The Declaration of the Rights of the Peoples of Russia (Russian: Деклара́ция прав наро́дов Росси́и, romanized: Deklaratsiya prav narodov Rossii) was a document promulgated by the Bolshevik government of Russia on 15 November 1917 (2 November in Julian calendar) and signed by Vladimir Lenin and Joseph Stalin.
Content
The document proclaimed:
Equality and sovereignty of peoples of Russia
Right of peoples of Russia of a free self-determination, including secession and formation of a separate state
Abolition of all national and religious privileges and restrictions
Free development of national minorities and ethnographical groups populating the territory of Russia.
The meaning of the Declaration is still disputed in Russian historiography. In 1917 the Bolshevist thinking was still largely idealistic, dominated by vague ideas of "universal happiness". Also, at that moment Bolsheviks believed that the World revolution was imminent, so they did not care much about loss of territories. However, in the Western literature, it is often argued that in fact Lenin and Stalin agreed to capture mostly the territories they had no sovereignty over since Russia had lost them to Central Powers in 1915 and 1916. Many historians suggest that the purpose of the document was to limit the public dissent after Russia lost most of its western areas to the advancing German Empire and try to complicate the matters behind the front lines.

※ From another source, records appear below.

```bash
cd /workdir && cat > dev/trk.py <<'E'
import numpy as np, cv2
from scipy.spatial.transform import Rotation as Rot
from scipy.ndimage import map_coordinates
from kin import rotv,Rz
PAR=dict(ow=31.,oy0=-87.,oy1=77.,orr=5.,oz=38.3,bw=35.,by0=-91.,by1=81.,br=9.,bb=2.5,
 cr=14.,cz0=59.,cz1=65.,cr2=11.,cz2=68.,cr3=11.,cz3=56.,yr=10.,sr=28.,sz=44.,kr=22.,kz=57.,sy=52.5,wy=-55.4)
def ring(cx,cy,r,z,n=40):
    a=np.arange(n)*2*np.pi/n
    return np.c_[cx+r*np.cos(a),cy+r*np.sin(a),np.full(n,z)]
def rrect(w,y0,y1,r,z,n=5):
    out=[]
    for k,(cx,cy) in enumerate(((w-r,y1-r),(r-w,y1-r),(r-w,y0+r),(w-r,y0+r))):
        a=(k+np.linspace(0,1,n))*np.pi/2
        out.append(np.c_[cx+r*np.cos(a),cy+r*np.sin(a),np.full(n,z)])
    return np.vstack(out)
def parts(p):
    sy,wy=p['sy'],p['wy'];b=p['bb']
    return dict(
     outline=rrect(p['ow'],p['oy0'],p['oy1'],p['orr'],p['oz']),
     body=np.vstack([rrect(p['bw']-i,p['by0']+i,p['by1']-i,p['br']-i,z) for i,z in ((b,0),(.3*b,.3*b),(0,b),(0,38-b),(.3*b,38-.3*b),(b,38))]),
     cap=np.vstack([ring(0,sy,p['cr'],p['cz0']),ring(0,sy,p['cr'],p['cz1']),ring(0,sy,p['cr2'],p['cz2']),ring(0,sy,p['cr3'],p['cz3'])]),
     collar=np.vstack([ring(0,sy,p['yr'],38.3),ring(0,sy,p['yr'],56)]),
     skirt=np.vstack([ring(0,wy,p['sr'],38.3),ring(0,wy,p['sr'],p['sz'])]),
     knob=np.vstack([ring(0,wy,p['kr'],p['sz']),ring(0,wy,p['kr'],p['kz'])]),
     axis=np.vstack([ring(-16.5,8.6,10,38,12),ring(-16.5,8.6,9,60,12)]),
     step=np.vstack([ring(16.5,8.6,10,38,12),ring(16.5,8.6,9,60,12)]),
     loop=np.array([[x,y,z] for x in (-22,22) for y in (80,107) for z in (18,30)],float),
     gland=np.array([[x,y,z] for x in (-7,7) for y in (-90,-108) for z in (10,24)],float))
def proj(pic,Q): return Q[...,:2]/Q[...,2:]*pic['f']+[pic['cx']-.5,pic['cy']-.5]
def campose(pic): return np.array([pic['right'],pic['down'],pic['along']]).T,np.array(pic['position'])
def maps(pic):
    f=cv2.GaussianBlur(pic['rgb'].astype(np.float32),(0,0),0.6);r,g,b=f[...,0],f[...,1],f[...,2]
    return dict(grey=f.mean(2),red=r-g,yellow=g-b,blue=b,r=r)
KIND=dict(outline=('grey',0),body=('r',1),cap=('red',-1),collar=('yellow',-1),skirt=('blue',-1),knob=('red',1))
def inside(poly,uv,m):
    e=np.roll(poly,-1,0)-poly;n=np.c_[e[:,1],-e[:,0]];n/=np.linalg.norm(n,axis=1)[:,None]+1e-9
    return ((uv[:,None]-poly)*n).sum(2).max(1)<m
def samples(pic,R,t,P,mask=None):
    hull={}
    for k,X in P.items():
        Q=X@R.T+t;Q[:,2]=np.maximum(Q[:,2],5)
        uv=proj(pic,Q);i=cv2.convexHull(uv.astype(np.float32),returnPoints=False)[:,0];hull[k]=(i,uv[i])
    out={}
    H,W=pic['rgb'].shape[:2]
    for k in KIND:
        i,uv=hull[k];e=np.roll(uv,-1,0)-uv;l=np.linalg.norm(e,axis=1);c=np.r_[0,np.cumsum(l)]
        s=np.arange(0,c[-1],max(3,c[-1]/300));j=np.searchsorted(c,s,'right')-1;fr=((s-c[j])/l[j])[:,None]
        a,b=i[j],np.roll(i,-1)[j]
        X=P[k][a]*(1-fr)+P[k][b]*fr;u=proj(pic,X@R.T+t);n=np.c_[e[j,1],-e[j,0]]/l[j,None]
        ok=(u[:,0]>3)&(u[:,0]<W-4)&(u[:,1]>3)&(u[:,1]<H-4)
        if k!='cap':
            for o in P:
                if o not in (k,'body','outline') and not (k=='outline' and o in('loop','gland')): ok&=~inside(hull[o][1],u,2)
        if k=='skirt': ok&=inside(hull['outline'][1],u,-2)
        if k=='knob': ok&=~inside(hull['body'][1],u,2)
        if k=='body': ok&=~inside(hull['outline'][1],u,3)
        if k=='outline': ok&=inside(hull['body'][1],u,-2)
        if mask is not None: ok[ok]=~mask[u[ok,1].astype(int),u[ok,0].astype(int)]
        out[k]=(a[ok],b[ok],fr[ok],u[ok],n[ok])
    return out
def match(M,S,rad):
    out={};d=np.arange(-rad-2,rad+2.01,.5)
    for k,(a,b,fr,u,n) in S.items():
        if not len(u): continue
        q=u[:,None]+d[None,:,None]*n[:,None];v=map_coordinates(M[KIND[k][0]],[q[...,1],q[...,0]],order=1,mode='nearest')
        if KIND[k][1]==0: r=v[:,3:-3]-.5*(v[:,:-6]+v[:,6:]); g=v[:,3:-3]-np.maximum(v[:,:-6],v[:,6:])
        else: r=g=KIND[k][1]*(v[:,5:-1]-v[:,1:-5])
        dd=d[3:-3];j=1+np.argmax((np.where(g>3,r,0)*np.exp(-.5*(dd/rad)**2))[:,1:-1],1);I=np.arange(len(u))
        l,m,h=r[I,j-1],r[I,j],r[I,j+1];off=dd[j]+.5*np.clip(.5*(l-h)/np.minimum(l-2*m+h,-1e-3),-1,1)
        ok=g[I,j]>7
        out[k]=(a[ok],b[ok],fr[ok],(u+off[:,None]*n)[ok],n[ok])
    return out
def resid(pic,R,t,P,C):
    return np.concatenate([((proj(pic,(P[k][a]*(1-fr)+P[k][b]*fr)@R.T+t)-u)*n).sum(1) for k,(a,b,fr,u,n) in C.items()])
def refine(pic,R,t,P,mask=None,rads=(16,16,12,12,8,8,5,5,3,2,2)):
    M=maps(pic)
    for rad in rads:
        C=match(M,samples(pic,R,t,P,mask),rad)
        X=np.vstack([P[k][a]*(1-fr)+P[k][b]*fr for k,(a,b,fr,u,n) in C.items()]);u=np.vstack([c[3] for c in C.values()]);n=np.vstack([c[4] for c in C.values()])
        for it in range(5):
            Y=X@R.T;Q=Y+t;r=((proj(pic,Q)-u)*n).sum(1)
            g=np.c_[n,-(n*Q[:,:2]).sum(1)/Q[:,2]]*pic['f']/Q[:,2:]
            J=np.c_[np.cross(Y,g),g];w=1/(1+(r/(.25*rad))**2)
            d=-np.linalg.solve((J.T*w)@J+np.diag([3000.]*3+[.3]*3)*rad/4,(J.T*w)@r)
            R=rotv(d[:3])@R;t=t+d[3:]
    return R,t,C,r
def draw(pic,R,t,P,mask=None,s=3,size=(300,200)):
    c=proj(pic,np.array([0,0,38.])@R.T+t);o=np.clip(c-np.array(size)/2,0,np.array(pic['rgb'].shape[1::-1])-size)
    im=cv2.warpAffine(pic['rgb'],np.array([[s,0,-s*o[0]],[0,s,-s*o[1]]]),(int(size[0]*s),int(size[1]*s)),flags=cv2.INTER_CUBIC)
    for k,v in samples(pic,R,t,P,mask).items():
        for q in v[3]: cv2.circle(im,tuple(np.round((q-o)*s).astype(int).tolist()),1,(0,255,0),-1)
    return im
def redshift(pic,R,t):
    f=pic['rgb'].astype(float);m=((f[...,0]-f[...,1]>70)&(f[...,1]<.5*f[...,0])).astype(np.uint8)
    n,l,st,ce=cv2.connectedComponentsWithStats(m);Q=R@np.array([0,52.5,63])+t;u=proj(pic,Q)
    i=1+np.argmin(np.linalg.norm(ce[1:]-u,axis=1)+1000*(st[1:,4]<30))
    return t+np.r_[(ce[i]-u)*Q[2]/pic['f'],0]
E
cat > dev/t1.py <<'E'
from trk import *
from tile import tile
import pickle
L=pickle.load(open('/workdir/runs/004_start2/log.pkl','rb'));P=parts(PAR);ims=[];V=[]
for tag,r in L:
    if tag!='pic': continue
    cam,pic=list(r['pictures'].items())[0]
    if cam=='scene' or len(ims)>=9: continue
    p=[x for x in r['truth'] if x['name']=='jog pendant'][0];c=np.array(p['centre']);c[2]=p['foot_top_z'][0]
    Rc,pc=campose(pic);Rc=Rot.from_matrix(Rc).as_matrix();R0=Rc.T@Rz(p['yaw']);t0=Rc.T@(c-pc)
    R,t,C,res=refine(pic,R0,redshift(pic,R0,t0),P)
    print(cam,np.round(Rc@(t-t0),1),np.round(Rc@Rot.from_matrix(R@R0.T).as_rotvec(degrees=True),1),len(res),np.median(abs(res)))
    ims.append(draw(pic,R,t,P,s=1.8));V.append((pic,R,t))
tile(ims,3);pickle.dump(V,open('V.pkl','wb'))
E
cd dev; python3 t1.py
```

The declaration was an attempt to rally some ethnic non-Russians behind the Bolsheviks. Latvian riflemen were important supporters of Bolsheviks in the early days of Russian Civil War and Latvian historians recognize the promise of sovereignty as an important reason for that. The anti-revolutionary White Russians did not support self-determination and, as a result, few Latvians fought on the side of the White movement. Intended or not, the declaration's provided right to secede was soon exercised by the nations in the western parts of the former Russian Empire, part of which had already been under German army's rather than Moscow's control. After the collapse of the Central Powers in late 1918, however, Soviet Russia began attempting to establish Soviet power in as many states as possible. In 1918, the Red Army launched a military campaign in the west, invading and occupying Belarus and then advancing against the three Baltic states. In January 1919 the Red Army invaded Ukraine and in July 1920 invaded Poland. In the south, the Red Army invaded the Azerbaijan Democratic Republic in April 1920, then invaded the Republic of Armenia in September, and finally invaded the Democratic Republic of Georgia in early 1921, even though Soviet Russia had nominally agreed to Georgia's independence in the Treaty of Moscow.
The following countries declared their independence soon after the Bolsheviks' declaration, establishing themselves as non-Communist states. Although the role the declaration played in their independence movements is doubtful, it eased Soviet Russia's recognition of their independence. Except for Finland, all of these areas were outside of Russian sovereignty following the Austro-German successes in the World War I and were officially ceded in the Treaty of Brest-Litovsk.
Bolsheviks never formally rejected the idea of self-determination, but the Soviet Constitutions (of 1924, 1936 and 1977) limited the right of secession to the constituent republics only.